Her cry—and Lil’ Bit’s wails—fucking gutted me, made me feel completely useless as I did all I could—drove toward them.
It was the longest ten minutes of my entire goddamn life.
But then I saw her headlights—and the sparks of her rims on the road—and I knew the worst part was almost over. The part where I felt powerless, where my girls were on their own without me.
The next part?
Well, that was the fun shit.
My stomach was in knots seeing Zoe so shattered as I fished her phone out of the car, knowing the details for that last drop were on there. And that the men in that car wouldn’t live long enough to tell me where their boss was.
But I knew Sass was just behind us.
She and Lainey were going to be just fine.
And it was my job to make sure that continued to be the case, to end this shit once and for all.

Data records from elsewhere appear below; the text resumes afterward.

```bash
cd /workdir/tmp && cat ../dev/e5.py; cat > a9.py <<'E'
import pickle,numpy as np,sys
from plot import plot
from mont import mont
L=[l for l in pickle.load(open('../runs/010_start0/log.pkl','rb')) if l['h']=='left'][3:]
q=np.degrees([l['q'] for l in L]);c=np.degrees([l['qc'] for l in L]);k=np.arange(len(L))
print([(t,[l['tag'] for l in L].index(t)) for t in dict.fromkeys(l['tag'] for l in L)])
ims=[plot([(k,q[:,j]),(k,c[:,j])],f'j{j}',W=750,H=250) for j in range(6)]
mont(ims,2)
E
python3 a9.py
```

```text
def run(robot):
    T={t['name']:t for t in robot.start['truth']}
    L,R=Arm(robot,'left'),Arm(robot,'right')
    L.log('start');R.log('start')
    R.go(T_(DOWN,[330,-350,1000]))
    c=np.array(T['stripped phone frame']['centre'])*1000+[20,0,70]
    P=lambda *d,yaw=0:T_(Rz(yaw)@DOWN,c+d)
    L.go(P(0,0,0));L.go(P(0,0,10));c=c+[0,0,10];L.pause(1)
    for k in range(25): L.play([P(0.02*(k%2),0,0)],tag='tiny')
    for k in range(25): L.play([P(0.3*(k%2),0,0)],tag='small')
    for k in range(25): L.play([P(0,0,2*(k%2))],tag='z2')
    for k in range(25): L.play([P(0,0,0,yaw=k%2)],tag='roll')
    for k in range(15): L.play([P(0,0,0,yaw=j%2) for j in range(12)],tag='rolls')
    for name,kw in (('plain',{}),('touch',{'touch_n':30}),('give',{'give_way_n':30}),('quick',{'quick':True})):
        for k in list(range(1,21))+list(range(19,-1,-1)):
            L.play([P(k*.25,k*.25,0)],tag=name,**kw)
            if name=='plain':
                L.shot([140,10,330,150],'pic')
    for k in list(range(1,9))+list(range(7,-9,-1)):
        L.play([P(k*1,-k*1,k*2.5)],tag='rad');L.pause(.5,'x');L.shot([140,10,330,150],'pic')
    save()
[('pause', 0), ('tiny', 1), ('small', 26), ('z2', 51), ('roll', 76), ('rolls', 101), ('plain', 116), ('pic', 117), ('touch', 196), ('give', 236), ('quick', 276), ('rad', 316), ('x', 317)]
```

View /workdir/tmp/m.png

Did ending it risk her leaving?
Sure.
But I didn’t want her just because she was afraid of not having me to protect her.
I wanted her to want me, case closed.
Was there still some part of me that believed she and Lil’ Bit deserved better? Hell yeah. But if I was what she wanted, I was going to take whatever she offered to me.
The fact that I hadn’t been able to get her out of my mind since I met her was all the proof I needed that shit was different with her.
The way that I didn’t even entertain the idea of another woman, when I would normally have had half a dozen (or more) in the timespan I’d known Zoe, was also evidence that it wasn’t just about sex.
It was about her.
And Lainey.
And the little unit we made.
Even if that scared the shit out of me.
I heard thepop-pop-popas someone—likely Alaric—shot out the tires on the car that had been trailing Zoe, ramming her bumper, making both the girls cry.
Anger was gasoline in my veins.
Seeing the damage to their grill was the match strike.
Rage burned through me as I approached that car.
Then shot through the driver’s window.
Once.
Twice.
Ten times.
I wasn’t taking any chances.
“Let’s not alert the cops, man,” Huck said, landing a hand on my shoulder.